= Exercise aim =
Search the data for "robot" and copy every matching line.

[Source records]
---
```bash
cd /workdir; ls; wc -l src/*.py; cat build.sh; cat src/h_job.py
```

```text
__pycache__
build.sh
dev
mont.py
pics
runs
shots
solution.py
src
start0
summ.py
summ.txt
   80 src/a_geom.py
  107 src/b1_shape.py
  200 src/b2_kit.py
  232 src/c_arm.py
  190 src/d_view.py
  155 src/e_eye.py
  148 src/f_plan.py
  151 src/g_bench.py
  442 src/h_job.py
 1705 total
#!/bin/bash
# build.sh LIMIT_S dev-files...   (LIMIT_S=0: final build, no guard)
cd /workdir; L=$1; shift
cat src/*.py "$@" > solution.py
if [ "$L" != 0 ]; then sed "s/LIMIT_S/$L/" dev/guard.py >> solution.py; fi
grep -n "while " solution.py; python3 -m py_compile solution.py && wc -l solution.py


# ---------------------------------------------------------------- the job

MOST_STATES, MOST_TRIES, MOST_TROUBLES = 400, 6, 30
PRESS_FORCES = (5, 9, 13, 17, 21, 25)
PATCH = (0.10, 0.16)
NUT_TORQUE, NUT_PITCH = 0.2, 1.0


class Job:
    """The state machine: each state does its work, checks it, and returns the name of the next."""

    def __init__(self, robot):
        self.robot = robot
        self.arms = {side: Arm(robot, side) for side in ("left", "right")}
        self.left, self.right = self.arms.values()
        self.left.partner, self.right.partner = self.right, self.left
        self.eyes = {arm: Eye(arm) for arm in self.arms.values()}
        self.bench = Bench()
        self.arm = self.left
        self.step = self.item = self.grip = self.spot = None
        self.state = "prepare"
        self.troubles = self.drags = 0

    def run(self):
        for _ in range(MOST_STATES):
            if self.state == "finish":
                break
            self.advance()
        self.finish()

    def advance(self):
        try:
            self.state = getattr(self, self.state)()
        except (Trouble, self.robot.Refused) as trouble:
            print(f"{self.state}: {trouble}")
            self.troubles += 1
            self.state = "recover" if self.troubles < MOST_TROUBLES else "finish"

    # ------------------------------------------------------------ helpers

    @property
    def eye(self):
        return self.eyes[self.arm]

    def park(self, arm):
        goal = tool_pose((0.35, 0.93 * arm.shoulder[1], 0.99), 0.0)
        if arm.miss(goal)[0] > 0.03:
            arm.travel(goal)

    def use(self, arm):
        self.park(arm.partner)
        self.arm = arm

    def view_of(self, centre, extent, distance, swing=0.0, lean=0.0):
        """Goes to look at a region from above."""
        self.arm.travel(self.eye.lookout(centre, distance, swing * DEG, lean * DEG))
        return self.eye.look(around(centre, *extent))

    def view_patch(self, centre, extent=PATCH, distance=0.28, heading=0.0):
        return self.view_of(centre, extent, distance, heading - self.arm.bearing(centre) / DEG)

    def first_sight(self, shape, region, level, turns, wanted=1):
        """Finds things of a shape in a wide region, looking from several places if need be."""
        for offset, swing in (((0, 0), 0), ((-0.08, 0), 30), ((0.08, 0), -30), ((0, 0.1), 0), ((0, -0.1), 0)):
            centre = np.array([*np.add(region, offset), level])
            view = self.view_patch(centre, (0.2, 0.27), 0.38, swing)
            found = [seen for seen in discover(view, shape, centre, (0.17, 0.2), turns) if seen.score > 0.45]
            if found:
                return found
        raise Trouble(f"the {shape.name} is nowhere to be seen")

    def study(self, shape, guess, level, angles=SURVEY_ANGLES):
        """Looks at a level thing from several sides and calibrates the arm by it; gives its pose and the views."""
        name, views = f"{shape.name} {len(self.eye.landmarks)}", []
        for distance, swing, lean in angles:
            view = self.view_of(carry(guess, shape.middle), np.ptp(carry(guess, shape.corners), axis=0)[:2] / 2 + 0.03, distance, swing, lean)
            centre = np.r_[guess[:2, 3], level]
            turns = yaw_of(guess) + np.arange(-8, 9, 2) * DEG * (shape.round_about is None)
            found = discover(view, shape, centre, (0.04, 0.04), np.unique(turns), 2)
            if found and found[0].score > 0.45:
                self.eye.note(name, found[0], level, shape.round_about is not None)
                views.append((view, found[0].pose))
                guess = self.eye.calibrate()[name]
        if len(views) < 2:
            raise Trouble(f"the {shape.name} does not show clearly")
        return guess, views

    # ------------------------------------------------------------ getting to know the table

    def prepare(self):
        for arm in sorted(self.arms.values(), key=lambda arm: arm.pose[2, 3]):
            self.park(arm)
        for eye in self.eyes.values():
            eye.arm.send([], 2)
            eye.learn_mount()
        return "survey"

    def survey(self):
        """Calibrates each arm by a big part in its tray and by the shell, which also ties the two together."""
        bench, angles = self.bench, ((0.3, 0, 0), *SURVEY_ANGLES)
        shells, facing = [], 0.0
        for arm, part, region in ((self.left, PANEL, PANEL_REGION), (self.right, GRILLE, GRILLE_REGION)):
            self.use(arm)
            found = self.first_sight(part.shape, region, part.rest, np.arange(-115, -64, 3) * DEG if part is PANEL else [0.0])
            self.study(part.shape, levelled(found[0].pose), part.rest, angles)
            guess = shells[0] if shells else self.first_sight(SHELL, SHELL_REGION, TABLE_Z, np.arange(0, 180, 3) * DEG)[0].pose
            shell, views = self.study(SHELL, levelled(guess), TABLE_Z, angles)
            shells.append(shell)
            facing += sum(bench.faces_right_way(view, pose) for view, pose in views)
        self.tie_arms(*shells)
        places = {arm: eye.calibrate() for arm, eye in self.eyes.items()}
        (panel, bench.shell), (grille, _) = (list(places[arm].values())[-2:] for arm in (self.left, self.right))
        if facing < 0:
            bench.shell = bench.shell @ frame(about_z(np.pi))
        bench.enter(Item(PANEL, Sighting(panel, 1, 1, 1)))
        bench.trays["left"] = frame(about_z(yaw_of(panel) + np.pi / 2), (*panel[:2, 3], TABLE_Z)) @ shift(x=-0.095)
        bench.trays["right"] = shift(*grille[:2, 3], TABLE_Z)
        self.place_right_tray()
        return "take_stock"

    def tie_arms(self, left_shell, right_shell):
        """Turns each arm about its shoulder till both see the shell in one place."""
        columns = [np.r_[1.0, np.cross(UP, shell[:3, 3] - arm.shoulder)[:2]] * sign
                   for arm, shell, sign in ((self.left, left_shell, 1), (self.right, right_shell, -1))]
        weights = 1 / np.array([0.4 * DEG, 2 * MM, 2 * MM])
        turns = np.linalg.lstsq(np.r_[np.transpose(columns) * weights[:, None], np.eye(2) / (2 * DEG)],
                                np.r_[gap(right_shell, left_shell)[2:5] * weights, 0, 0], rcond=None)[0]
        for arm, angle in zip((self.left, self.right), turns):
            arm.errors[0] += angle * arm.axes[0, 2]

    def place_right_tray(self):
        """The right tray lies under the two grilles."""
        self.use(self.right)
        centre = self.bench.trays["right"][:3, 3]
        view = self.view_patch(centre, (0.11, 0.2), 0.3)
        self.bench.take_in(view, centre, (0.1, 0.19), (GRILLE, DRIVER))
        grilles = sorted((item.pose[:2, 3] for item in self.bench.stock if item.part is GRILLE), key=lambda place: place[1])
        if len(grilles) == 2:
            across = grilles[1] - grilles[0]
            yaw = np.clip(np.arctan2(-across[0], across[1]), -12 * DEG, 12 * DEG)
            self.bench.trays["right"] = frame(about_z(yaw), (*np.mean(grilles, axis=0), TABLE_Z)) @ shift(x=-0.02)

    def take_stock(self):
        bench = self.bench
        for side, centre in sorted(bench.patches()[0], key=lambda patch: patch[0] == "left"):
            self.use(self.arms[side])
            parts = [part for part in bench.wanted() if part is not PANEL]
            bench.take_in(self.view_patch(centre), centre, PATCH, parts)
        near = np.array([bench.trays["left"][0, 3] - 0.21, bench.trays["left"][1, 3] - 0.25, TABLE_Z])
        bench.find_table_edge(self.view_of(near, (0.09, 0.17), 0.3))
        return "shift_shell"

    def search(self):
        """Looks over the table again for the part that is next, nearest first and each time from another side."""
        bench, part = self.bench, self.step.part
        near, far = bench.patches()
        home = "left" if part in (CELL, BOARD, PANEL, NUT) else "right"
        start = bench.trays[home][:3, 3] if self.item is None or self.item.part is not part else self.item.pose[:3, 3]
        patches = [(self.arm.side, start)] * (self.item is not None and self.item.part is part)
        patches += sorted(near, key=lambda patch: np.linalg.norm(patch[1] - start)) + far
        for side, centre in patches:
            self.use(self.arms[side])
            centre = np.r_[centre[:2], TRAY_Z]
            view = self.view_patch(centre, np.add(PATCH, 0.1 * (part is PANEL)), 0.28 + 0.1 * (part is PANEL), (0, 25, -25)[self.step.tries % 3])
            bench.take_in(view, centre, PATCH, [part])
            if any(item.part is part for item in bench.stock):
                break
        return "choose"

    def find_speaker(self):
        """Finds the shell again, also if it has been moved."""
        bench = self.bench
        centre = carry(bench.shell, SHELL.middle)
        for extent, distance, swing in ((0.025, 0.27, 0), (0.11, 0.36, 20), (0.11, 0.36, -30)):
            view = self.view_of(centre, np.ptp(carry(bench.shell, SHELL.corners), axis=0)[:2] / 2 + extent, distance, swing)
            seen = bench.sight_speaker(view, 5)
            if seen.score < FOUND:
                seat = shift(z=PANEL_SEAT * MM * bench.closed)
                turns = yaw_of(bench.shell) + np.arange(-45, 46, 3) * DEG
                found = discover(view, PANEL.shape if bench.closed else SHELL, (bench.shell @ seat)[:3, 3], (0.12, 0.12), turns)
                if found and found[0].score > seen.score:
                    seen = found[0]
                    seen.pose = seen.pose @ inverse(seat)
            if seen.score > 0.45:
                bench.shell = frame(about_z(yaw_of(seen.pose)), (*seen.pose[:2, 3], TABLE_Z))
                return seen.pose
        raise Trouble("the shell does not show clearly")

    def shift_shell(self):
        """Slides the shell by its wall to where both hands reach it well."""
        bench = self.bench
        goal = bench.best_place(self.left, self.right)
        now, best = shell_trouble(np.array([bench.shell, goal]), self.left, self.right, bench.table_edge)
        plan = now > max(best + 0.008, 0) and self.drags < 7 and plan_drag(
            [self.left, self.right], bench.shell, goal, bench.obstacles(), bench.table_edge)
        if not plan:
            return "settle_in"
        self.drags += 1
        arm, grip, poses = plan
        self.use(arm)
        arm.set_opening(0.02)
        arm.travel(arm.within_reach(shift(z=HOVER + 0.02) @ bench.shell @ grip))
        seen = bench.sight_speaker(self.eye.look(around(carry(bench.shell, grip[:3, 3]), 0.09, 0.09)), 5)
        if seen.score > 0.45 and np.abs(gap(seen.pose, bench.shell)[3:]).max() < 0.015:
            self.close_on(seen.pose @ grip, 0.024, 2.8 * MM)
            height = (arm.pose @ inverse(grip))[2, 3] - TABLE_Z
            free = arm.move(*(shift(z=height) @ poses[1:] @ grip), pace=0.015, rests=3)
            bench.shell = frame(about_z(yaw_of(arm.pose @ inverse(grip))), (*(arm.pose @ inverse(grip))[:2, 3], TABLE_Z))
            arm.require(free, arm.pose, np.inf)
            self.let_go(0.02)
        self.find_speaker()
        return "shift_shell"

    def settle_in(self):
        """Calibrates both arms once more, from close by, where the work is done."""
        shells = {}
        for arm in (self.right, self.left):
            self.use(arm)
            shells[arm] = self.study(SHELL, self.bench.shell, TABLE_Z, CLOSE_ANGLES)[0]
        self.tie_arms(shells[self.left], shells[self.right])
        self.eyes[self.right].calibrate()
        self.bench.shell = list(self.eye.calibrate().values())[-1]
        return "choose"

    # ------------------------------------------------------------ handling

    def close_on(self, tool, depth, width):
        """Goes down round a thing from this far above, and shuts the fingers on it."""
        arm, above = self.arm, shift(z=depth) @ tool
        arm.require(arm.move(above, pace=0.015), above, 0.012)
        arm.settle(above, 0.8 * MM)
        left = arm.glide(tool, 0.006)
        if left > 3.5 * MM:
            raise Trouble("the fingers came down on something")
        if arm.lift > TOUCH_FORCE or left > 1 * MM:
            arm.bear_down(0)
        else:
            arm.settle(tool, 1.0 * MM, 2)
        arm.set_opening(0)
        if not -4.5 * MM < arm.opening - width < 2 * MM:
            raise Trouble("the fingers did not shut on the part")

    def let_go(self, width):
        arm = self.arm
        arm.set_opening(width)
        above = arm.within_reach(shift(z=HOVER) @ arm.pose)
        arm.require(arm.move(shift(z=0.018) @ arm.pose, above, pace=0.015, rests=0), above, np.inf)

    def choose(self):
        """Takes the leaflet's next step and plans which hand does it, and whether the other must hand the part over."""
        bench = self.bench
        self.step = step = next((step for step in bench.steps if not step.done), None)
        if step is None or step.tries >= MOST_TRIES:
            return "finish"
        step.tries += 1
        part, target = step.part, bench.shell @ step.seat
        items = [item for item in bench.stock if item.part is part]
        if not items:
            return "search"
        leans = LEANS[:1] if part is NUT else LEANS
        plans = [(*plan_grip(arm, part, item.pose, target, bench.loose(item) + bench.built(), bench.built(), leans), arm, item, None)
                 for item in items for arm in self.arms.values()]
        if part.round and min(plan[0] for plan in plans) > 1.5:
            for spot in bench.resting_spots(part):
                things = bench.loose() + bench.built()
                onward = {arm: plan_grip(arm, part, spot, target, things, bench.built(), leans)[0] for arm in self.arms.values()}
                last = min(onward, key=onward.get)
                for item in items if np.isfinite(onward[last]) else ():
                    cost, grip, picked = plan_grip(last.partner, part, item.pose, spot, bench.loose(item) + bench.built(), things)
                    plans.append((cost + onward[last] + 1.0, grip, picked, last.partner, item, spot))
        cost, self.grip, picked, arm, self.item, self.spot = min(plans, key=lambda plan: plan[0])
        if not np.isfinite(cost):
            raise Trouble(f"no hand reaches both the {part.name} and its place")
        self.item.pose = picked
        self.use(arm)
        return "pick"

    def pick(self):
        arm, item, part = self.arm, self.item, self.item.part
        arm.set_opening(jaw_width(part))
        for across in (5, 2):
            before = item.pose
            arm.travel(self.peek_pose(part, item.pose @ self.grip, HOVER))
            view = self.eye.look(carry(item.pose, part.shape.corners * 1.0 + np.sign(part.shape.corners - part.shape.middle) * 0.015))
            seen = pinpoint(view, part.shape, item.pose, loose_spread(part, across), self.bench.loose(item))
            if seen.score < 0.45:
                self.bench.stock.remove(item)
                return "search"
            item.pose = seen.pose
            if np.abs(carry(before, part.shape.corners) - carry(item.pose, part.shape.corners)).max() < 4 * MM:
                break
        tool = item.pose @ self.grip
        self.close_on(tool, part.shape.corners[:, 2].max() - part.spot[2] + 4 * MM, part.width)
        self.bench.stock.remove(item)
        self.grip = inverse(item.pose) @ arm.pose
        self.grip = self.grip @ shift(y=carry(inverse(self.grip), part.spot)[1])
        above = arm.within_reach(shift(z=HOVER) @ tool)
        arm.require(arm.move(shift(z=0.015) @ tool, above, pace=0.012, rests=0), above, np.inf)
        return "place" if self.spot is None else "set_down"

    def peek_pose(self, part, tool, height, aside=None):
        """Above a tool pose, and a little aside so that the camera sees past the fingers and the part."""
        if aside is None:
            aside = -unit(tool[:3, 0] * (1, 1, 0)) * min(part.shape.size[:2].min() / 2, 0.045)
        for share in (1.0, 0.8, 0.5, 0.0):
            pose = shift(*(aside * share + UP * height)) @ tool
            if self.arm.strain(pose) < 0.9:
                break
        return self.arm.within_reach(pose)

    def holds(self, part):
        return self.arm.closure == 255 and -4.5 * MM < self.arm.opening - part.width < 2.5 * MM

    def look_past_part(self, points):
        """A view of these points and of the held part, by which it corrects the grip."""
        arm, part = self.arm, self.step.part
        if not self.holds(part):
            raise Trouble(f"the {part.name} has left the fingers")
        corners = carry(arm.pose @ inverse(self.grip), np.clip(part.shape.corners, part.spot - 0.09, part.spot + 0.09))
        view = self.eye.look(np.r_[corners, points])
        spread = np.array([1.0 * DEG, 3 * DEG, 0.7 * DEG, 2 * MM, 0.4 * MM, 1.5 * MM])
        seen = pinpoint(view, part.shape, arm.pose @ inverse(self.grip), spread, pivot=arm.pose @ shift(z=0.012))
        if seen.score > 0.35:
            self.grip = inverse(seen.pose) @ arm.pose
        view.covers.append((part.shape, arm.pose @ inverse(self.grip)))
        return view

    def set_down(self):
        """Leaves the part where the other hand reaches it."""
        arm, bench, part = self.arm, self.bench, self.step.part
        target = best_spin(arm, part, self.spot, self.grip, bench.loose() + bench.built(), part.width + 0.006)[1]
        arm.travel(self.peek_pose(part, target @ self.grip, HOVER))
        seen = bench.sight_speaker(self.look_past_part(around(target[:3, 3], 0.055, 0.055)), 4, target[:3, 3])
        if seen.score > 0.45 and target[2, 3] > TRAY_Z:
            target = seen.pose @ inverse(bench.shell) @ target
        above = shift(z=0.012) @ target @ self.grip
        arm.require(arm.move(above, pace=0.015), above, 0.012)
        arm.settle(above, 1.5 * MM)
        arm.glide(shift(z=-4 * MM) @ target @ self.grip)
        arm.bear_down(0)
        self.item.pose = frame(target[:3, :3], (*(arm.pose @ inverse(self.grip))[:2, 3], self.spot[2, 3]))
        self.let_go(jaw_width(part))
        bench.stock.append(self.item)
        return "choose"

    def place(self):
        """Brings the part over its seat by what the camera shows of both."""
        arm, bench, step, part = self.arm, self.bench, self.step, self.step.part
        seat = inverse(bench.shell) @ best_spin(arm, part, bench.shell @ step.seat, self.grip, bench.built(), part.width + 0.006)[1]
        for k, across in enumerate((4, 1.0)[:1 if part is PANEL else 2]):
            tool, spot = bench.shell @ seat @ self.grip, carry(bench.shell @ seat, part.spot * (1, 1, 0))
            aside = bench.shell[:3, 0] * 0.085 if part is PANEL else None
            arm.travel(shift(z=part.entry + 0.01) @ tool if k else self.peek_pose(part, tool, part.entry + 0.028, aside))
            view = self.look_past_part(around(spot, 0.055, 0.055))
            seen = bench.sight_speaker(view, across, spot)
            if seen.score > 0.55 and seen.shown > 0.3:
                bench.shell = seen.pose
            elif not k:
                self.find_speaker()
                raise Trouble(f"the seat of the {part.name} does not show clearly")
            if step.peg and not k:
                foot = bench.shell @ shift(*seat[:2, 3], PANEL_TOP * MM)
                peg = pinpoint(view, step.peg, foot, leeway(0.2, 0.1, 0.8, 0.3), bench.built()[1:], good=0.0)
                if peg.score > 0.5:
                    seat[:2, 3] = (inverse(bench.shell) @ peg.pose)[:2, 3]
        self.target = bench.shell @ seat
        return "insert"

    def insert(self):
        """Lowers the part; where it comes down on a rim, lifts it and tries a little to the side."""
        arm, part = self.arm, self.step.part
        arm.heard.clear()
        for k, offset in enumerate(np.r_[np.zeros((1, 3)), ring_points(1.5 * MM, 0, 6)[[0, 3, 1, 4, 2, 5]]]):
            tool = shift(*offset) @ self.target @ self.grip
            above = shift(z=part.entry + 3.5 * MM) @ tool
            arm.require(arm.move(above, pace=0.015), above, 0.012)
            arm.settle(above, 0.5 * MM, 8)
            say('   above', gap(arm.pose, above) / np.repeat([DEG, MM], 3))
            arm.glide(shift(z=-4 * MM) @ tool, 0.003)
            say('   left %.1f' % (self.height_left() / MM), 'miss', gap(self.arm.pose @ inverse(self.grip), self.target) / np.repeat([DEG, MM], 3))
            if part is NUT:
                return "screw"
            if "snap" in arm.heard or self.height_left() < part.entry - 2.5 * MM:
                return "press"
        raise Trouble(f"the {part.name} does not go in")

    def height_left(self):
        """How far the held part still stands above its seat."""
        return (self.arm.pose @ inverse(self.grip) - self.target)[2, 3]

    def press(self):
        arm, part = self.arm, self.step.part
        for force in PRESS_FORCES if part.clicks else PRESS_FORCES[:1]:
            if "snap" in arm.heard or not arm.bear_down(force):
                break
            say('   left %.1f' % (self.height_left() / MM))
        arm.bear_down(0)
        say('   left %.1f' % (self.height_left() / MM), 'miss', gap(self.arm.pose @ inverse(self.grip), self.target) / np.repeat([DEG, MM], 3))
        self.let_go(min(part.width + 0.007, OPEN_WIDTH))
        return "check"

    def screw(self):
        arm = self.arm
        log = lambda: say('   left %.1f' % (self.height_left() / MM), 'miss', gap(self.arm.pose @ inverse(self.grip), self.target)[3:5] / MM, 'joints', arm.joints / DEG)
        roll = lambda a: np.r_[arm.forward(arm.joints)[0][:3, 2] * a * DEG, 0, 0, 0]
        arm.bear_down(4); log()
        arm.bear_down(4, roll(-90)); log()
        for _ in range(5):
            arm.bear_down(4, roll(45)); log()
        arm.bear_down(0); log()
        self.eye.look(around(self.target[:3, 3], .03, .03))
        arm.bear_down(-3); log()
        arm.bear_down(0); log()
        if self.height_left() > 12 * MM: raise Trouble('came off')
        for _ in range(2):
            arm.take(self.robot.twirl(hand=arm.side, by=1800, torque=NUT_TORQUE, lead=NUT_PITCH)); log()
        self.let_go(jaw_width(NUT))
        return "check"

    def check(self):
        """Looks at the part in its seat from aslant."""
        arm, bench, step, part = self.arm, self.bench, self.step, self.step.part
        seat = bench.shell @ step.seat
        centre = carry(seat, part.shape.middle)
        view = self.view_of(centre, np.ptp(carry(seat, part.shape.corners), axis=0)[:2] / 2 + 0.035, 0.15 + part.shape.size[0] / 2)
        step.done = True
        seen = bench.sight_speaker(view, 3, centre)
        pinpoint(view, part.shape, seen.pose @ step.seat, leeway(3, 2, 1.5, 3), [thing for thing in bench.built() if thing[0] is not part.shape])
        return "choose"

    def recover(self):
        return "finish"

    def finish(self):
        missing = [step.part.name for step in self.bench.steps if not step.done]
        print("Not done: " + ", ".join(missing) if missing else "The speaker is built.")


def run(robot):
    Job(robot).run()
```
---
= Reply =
    def __init__(self, robot):
        self.robot = robot
        self.arms = {side: Arm(robot, side) for side in ("left", "right")}
        except (Trouble, self.robot.Refused) as trouble:
            arm.take(self.robot.twirl(hand=arm.side, by=1800, torque=NUT_TORQUE, lead=NUT_PITCH)); log()
def run(robot):
    Job(robot).run()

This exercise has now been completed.